You know, stuff we've had for years, that you can knock up a homemade antenna in about five minutes and have something that can kick a few milliwatts up and over 100km?

I think this is just a solution looking for a problem.

TWEET HER

[nullchar]

Which HER am I supposed to TWEET?

Wireless Conversation Starter and Bossiness Prize

[Deliveranc3]

Exec Sum: Wifi VOIP provider wants more wifi discussion, offers prize to OSS OS devs Android

General Interest: 802.11i and 802.11s? Sliced Bread? Too power intensive? Conspiracy theories?

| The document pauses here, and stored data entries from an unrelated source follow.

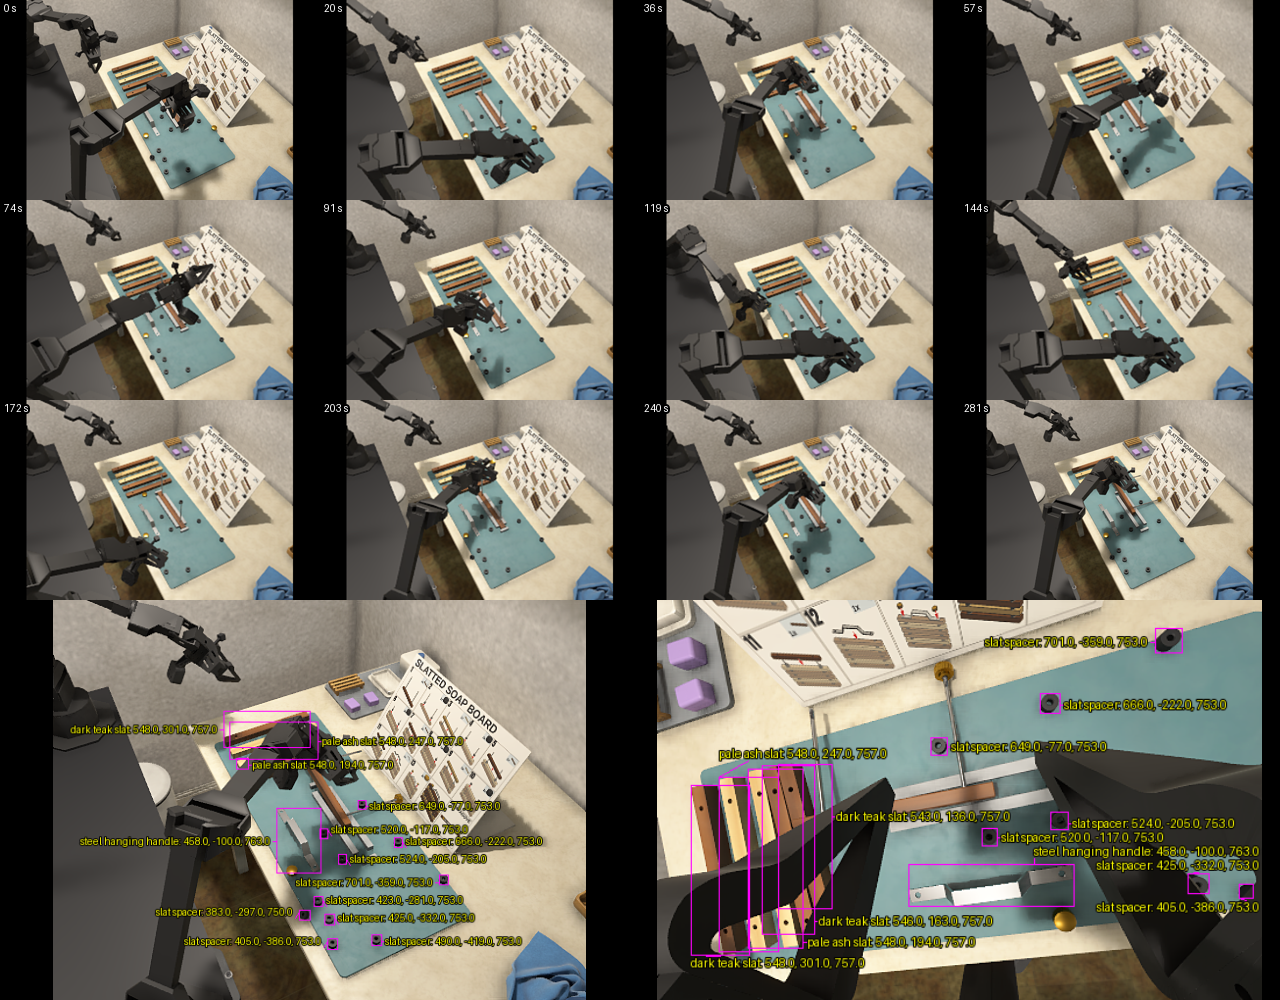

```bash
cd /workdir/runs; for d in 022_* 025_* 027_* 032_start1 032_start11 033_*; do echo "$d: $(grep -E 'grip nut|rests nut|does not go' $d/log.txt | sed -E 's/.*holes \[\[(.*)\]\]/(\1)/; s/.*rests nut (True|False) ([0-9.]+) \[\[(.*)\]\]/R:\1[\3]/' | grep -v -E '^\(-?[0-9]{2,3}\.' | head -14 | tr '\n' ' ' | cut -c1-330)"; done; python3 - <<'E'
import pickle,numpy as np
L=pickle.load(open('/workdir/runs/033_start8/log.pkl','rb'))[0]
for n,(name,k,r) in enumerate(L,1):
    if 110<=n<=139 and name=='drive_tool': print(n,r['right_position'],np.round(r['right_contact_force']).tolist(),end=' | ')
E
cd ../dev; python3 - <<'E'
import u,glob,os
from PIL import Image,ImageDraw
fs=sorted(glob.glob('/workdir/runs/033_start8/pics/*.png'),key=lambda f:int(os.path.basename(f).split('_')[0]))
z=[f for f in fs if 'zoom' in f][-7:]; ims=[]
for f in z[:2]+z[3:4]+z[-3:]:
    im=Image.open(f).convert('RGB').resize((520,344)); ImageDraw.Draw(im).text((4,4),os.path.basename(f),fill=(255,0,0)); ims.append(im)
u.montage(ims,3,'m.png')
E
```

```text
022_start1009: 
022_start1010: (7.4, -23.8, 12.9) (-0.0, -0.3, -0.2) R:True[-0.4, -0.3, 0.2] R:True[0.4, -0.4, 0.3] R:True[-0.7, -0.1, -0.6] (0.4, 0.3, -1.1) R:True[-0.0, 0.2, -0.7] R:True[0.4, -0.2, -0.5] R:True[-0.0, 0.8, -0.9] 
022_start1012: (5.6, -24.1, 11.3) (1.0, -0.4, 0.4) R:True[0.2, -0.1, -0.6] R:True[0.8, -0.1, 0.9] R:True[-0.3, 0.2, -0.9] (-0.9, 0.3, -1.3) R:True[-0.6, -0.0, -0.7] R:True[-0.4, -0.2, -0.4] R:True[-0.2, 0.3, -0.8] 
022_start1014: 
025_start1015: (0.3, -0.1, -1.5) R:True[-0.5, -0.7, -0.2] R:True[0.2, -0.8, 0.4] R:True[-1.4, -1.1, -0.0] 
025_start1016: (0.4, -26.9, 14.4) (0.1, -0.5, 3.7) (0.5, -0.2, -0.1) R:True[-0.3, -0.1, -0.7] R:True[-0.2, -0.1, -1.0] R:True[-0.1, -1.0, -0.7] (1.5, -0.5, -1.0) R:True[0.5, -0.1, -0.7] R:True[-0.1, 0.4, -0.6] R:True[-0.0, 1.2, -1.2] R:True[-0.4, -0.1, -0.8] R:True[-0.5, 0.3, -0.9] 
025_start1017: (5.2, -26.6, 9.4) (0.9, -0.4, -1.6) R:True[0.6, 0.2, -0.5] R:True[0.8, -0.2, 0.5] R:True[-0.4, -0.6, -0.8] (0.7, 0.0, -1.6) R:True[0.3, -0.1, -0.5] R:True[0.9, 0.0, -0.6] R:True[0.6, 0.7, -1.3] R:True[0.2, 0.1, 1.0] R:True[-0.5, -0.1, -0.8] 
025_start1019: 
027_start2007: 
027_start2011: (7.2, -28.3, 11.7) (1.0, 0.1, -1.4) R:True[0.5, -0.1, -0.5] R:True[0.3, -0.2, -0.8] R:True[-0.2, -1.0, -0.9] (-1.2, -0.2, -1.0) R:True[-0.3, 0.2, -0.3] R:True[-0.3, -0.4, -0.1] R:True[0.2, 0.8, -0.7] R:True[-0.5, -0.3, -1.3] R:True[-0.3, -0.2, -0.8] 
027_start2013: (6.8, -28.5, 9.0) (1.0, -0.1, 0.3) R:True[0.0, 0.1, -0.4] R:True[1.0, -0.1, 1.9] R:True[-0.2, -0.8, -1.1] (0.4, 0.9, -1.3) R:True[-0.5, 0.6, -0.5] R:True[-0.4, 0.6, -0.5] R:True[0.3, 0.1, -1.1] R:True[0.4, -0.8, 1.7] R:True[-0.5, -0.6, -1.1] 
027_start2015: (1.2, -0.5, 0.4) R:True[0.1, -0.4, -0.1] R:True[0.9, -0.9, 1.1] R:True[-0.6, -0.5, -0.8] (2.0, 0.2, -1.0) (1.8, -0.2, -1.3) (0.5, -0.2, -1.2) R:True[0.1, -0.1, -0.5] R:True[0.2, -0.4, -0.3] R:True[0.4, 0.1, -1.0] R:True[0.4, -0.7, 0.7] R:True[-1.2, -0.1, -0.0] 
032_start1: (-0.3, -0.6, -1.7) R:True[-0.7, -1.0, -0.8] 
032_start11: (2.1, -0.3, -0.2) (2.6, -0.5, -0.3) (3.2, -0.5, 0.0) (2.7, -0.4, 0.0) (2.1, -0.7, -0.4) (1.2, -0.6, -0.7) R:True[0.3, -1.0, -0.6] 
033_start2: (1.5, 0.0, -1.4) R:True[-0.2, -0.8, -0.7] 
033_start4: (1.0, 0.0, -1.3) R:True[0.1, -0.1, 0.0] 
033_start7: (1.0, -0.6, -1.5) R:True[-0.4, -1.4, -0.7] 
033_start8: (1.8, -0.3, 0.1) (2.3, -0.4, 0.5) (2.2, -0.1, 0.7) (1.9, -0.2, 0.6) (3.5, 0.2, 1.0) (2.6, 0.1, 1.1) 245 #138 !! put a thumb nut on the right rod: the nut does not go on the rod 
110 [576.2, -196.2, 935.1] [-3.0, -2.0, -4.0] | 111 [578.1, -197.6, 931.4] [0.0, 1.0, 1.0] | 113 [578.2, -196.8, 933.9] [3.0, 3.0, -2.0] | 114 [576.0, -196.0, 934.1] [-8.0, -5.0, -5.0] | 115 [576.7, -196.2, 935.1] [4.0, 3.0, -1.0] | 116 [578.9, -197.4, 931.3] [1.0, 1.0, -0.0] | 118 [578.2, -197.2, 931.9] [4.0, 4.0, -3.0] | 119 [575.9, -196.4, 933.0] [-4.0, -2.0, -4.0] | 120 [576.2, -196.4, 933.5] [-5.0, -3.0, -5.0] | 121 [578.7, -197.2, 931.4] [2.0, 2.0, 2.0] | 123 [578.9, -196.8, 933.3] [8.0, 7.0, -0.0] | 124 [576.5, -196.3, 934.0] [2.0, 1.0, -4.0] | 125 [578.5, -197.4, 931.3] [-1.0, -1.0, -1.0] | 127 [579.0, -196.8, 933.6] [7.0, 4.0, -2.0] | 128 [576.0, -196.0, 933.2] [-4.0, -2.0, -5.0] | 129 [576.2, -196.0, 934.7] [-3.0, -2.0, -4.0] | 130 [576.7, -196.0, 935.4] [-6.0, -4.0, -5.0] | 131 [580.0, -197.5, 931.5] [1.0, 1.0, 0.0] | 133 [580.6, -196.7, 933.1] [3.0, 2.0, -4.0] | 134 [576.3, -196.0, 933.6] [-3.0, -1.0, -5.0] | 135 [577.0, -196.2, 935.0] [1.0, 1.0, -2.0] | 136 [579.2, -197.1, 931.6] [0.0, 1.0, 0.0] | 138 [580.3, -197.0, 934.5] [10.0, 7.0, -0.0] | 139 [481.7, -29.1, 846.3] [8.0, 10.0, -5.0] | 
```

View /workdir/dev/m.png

Technocrats: We want x frequencies and why, what comes after i/s, why switching is bad compared to standard cell, why power consumption is bad compared to standard cell, why we don't get two radios/frequency changing radios etc. Who knows, (I love slashdot).

Legal Beagles/ idealists who avoided this discussion because wifi is passe/insecure: Sharing Wifi, why not? QOS emergency servies, email, voip?Hilarious anecdotes about public resource abuse from the right (that guy in the library!)

CONTEST!!!! WTB new OSS OS for Chinese model phone, send me a message for Quality of Phone Standard(6 Inch Dual Core) VS Ultra Hotness (Oooo baby!)... then compile OS with 1-2 features I'd like to see (security/rom flexibility + volume button song change [Just LOVE that feature])... plus a look at what's cooking in the scene get $$$.... well $$ + .5$.

Cheers Slashdot, these are the glory days of Wifi when everyone thinks it's solved and the real solution can happen!

Nice atmospheric window, but rainfade KILLS

[Muad'Dave]

I always post to the wrong duplicate article! ~sarcasm

From my other post:

According to line 'A' on this graph, the atmospheric absorption at 95-100 GHz is fairly low, but this graph shows that rainfade is an absolute killer. Light rain contributes 1 dB/km, which amounts to losing 20.6% of your signal per km. After 10km, you're under 1% of your original signal.

Somewhere between medium and heavy rain you cross the 10 dB/km line - you lose 90% of your signal per km. That ventures into 'unusable' territory very quickly.